No mere courtroom saga, Made in America dedicates more than a third of its epic runtime to the world before June 12, 1994, the night Nicole Brown Simpson and Ron Goldman were murdered in Brentwood, California. It’s about O.J. the star running back, who ran through defenses like “foreign water through a tourist.” He broke many color barriers on the road to mainstream stardom, yet he never joined any civil-right cause. Overhearing a woman say, “Look, there’s O.J. sitting with all those ni**ers,” Simpson responds, “She knew I wasn’t black. She saw me as O.J.”

This is also the story of LA—the Watts riots and police entitlement, civil-rights violations and wrongful deaths, the Rodney King verdict and a city on fire. Simpson, who spent his whole life trying to be colorless, if not white, was suddenly presented as a civil-rights hero. His defense team, playing to a black jury, even redecorated Simpson’s home by replacing photos of white friends with those of black people. “If we had had a Latin jury,” says defense attorney Carl E. Douglas, “we’d have had a picture of him in a sombrero. There would have been a mariachi band out front.”

Such candor makes Made in America feel revealing. Twenty years is time enough for people to let their guard down, and though defense players like F. Lee Bailey and Barry Scheck maintain their poker faces, most interviewees (Marcia Clark, the jurors) earn your respect even when they piss you off. Even Mark Fuhrman comes off as … well, not sympathetic, but perhaps a tad admirable just for being present and accountable.

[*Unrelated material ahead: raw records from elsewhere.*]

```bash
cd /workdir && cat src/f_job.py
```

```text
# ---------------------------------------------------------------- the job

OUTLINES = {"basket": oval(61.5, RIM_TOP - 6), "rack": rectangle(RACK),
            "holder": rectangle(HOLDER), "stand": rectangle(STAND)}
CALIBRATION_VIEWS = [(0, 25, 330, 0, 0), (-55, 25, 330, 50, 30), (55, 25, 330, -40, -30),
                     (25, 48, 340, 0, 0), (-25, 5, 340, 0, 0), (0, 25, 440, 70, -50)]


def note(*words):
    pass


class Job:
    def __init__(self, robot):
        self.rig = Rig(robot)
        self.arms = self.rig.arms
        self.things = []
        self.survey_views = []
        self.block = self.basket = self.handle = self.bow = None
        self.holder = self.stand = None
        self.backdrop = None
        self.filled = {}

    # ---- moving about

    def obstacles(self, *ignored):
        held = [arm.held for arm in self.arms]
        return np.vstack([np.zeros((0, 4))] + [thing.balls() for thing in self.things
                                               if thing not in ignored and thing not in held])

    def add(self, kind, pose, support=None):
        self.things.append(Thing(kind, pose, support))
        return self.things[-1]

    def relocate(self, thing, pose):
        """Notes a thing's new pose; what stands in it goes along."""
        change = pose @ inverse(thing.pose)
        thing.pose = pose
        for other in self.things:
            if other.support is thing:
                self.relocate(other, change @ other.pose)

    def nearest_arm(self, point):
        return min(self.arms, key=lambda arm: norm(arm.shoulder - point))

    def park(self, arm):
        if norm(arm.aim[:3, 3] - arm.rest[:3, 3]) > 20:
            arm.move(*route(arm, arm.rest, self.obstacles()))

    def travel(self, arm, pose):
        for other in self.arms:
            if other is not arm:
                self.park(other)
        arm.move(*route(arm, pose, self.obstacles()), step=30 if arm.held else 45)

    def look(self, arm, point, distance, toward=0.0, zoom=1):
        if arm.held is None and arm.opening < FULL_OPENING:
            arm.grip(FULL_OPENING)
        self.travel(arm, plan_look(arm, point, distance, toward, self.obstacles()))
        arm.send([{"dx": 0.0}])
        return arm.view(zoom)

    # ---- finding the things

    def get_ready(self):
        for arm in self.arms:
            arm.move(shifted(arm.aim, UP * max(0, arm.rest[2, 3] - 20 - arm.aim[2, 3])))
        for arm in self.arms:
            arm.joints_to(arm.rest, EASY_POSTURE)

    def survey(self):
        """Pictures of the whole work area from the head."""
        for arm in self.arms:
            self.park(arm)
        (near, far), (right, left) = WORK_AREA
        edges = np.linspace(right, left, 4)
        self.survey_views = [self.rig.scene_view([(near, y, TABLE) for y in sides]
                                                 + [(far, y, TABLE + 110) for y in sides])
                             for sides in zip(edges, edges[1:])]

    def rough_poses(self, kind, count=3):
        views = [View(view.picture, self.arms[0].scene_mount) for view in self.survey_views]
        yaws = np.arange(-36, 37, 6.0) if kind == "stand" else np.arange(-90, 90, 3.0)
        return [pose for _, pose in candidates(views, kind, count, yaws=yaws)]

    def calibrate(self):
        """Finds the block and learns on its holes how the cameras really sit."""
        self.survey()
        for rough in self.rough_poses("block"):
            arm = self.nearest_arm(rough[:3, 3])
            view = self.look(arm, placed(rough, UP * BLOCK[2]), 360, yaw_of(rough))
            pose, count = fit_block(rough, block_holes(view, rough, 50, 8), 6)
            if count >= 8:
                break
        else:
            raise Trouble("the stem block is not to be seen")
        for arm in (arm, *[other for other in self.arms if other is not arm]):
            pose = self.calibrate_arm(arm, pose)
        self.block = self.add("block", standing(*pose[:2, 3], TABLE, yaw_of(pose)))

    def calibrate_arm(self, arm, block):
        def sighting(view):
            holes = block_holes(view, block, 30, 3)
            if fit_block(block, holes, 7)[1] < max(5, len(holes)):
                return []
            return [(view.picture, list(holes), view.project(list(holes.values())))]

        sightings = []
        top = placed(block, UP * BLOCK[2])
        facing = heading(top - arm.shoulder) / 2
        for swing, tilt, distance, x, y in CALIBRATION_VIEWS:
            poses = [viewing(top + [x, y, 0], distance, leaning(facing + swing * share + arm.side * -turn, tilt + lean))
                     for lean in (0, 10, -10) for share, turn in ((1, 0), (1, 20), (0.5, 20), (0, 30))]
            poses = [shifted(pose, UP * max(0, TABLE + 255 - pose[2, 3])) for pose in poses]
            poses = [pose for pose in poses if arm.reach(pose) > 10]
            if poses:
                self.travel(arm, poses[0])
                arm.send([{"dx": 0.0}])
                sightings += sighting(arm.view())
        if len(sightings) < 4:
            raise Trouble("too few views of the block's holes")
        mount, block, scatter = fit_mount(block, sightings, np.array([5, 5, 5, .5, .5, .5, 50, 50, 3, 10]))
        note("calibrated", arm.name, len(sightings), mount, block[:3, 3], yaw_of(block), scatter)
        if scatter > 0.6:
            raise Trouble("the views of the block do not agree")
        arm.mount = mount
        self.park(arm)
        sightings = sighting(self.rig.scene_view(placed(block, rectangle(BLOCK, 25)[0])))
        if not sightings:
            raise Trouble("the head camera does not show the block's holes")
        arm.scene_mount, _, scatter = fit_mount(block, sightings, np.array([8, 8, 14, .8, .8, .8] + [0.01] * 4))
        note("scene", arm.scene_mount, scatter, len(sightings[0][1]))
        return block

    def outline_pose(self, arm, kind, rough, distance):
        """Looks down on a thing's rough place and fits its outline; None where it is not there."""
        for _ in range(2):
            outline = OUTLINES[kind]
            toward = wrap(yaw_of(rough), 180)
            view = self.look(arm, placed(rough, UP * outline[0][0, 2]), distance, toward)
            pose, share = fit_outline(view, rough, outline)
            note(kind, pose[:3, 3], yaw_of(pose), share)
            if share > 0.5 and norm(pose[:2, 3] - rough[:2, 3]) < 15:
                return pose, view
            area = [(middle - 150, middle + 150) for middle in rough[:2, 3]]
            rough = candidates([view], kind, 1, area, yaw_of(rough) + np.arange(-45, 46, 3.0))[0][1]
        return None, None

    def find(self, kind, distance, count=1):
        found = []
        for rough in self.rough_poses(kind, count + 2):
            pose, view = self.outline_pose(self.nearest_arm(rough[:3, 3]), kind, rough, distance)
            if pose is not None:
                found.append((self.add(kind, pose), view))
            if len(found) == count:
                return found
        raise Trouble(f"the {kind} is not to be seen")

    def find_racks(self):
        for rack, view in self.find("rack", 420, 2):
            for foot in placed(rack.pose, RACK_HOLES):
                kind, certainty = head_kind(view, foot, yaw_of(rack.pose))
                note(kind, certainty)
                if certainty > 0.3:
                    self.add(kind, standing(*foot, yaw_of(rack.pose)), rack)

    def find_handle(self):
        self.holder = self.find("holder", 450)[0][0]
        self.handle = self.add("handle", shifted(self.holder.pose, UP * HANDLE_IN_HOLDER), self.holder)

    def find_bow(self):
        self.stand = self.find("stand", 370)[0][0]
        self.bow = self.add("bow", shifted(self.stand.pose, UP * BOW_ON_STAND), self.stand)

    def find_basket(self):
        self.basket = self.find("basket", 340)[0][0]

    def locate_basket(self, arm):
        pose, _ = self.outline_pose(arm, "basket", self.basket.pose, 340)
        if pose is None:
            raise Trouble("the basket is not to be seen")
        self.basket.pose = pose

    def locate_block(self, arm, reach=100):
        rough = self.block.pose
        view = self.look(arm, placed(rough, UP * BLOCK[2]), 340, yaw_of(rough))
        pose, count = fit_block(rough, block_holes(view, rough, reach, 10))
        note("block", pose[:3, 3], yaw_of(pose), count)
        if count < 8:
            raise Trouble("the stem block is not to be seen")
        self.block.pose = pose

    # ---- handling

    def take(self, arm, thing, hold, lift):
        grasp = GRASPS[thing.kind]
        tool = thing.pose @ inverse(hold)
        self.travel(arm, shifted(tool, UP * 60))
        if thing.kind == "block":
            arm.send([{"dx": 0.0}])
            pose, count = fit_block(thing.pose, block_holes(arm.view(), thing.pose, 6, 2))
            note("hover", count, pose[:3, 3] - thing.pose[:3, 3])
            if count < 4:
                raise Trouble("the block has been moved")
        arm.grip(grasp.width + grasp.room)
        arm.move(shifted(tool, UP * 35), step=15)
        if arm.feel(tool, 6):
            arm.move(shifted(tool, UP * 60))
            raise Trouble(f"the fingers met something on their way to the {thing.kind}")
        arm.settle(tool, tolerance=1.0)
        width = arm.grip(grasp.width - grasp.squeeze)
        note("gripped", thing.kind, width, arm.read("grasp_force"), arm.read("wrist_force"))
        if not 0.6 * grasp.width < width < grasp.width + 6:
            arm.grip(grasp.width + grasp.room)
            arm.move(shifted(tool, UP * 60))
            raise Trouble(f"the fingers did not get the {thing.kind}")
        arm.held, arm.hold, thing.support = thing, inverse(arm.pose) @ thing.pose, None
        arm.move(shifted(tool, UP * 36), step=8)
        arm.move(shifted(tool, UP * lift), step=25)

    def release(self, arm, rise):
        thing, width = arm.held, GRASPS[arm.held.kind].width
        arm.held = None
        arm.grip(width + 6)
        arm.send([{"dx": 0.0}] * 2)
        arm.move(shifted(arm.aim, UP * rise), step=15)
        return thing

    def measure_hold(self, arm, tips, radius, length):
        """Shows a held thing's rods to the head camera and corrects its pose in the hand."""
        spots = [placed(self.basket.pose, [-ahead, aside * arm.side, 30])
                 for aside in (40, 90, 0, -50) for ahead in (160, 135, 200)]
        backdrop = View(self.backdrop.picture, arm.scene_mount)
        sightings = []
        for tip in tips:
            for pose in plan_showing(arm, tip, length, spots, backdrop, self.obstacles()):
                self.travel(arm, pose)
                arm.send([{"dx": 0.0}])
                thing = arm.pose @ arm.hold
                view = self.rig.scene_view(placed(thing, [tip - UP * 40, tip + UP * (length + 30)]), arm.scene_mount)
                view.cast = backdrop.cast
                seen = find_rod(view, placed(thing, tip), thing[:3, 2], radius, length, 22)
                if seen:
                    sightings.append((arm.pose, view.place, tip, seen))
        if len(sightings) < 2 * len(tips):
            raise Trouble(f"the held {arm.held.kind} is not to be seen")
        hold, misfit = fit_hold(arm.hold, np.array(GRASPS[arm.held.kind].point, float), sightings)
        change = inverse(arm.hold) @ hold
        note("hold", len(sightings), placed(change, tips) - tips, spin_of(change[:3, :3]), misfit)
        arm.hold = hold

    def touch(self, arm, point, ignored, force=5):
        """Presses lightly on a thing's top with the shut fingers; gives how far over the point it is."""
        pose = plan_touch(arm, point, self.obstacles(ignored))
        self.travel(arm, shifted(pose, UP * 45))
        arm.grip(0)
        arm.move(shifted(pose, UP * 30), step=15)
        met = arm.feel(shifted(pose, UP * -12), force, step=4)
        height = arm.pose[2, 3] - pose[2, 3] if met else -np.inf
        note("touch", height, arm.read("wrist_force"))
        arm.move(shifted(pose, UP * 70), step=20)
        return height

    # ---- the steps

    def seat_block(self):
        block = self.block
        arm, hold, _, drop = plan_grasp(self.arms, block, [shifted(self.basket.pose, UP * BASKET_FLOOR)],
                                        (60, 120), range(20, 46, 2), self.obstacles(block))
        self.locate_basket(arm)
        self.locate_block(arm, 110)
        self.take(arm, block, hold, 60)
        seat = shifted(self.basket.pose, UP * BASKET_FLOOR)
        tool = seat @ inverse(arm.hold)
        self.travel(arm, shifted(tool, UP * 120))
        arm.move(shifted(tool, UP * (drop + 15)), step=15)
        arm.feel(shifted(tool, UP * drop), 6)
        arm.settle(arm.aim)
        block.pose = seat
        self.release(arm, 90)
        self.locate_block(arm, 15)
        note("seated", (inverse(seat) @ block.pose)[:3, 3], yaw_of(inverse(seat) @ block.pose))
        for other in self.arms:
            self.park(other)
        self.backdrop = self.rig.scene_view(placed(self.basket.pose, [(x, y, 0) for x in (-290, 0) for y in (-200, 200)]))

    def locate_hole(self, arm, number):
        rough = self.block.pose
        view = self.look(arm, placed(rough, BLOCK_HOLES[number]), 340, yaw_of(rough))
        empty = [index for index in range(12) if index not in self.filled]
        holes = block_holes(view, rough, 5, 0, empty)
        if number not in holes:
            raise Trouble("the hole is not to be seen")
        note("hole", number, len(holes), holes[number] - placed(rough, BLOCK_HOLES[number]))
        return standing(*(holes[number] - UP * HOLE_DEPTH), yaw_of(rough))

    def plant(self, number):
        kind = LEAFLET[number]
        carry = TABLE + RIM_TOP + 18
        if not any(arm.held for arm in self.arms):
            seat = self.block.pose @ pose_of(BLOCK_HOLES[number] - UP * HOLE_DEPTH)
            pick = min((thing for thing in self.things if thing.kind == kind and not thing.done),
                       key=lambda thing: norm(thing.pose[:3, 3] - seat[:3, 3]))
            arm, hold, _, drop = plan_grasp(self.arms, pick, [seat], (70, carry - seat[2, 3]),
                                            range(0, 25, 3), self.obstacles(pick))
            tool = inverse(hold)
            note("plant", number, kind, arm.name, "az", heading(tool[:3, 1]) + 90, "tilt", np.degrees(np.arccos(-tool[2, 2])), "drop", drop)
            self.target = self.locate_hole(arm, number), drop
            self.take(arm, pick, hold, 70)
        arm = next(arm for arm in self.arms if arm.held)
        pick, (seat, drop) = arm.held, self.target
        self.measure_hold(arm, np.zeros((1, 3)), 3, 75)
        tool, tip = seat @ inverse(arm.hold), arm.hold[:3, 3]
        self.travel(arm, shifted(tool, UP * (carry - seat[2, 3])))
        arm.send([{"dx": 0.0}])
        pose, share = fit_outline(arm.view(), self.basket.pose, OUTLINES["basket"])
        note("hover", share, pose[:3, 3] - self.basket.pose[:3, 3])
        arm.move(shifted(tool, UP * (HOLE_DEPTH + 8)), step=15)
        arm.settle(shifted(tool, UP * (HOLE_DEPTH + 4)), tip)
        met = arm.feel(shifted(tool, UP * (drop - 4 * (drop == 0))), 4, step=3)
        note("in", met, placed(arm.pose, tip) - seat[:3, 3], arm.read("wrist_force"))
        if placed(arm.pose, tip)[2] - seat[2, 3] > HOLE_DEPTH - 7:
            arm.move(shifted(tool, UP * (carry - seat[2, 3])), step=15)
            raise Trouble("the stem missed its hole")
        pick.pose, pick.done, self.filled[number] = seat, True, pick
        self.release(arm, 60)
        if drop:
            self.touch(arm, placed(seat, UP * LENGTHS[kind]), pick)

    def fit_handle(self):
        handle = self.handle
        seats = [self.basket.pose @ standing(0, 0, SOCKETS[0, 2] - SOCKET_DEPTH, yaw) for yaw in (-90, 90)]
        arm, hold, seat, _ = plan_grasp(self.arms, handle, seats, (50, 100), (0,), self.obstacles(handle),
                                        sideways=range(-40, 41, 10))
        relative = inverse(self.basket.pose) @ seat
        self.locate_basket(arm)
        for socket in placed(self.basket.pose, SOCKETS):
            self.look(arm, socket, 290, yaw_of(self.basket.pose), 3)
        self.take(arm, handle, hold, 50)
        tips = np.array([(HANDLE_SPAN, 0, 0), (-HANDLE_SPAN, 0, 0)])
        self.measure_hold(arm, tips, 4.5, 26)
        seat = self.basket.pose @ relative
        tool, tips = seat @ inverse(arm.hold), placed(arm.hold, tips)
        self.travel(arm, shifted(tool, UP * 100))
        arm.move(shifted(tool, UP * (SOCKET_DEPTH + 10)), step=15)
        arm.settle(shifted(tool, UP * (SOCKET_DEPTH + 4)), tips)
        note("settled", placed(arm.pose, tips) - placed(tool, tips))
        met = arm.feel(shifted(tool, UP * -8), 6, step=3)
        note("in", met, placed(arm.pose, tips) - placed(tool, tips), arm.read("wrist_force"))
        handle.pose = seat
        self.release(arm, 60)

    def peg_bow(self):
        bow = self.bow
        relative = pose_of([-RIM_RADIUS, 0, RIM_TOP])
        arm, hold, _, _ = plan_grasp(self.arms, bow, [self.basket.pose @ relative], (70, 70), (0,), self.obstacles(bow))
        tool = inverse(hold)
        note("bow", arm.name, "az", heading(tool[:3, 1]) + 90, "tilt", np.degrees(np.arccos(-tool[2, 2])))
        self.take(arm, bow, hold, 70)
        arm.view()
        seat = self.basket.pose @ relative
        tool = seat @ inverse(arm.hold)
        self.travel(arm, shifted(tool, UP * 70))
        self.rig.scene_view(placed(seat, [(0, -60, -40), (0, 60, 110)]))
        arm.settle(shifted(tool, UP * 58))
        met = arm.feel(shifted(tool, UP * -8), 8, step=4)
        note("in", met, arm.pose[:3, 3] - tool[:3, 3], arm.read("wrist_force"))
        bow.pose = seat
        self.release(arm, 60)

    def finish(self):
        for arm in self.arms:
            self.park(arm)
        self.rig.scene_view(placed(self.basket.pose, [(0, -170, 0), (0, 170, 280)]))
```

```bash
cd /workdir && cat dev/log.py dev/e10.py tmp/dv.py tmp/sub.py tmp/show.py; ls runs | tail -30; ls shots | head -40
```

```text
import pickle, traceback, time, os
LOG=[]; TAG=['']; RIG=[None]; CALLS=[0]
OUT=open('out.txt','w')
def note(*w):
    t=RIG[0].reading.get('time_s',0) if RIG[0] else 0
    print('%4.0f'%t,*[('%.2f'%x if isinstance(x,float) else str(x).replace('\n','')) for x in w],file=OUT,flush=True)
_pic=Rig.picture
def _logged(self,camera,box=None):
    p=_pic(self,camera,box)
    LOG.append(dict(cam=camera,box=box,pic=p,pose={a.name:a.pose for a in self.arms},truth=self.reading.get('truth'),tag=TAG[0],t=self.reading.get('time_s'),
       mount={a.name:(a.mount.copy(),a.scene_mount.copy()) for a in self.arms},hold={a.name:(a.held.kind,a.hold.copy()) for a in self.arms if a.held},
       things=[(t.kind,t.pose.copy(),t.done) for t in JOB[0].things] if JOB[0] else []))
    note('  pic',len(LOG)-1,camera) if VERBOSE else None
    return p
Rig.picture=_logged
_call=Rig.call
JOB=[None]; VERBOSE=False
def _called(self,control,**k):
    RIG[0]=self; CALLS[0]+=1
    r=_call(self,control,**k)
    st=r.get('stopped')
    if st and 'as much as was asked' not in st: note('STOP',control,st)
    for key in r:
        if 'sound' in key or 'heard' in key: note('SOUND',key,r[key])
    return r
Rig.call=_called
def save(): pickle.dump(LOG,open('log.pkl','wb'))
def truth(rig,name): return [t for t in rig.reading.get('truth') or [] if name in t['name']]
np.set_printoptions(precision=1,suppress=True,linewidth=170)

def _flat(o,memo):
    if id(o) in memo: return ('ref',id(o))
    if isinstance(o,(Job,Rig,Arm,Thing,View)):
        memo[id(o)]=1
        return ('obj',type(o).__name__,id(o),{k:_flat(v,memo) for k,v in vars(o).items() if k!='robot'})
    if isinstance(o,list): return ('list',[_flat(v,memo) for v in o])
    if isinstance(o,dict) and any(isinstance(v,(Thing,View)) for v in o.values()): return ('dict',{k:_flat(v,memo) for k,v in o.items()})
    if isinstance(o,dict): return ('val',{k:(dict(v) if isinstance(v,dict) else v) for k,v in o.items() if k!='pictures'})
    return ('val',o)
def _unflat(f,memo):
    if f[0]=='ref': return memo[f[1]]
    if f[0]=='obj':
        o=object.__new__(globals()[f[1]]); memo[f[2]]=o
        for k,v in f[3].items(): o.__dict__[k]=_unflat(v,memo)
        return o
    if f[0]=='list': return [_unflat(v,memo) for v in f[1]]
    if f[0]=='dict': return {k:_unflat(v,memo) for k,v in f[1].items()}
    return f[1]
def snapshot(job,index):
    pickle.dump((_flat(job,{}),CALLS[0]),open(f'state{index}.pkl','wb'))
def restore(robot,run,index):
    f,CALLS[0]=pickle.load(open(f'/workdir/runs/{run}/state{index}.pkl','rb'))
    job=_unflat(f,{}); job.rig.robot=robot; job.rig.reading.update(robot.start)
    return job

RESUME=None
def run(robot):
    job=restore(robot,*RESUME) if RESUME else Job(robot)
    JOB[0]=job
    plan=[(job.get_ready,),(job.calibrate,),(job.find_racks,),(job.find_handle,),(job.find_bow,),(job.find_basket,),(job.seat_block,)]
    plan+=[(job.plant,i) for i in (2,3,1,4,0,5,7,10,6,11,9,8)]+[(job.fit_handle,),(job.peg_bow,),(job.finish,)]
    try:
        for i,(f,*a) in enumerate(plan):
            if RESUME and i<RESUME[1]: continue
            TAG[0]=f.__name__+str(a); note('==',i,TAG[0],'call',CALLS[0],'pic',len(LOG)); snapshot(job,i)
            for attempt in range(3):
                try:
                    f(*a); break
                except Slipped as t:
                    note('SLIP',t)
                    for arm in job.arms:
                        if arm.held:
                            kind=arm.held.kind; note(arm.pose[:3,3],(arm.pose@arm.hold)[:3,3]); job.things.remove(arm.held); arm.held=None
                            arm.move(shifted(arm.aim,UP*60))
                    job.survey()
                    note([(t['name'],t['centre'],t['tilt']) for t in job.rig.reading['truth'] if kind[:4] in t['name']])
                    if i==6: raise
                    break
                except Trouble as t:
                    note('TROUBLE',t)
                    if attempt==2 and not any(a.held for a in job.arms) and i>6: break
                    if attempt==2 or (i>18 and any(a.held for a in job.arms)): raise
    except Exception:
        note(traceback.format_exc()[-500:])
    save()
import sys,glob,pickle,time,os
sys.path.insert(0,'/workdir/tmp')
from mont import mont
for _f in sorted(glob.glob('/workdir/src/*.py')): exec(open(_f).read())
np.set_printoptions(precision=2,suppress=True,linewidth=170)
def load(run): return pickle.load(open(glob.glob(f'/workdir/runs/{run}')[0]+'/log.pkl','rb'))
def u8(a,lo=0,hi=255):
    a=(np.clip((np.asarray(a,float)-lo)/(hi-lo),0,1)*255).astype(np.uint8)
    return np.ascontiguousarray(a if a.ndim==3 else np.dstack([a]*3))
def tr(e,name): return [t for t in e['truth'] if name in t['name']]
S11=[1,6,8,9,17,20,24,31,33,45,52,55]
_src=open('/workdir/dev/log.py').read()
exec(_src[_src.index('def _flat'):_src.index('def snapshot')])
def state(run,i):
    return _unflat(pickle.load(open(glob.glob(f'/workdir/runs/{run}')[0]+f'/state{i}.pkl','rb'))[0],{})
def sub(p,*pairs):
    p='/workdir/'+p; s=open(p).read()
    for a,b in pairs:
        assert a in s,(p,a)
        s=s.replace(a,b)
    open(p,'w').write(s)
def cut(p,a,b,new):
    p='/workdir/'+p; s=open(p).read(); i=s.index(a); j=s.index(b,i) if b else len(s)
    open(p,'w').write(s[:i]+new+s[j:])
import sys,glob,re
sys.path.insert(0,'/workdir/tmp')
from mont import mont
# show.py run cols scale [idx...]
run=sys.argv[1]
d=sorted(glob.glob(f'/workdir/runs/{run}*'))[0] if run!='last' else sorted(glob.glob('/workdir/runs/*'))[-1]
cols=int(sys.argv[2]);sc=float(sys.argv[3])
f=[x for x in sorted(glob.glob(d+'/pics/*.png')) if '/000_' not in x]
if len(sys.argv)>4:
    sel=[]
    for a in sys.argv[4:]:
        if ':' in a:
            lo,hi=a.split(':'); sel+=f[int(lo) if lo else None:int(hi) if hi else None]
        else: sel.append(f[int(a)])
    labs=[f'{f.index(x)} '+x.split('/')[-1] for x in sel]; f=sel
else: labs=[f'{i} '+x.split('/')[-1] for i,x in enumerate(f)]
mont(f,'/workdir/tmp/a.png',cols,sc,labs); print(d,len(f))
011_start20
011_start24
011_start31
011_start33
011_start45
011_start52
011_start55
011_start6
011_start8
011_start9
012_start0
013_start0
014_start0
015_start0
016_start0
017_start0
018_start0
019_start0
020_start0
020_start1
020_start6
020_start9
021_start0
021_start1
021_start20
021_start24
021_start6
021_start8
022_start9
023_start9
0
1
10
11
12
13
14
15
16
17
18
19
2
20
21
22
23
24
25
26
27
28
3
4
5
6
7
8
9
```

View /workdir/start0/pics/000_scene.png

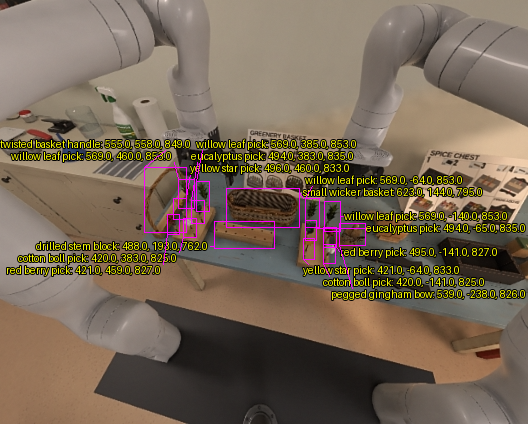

After the trial, Simpson went on to snort coke with strippers and small-time thugs on the sets of bad rap videos, with a laughably botched deal over sports memorabilia leading to his current incarceration. The final section of Made in America plays like a sub-regional, dinner-theater performance of Goodfellas, and it’s absolutely heartbreaking. No one in this story does the right thing (even Ron Goldman’s parents lose face), and when anyone tries, those efforts are wasted on an undeserving egomaniac, a man who, in the words of one pastor, “did more to hurt young African-American men and boys by putting on this charade.” It’s a true American tragedy.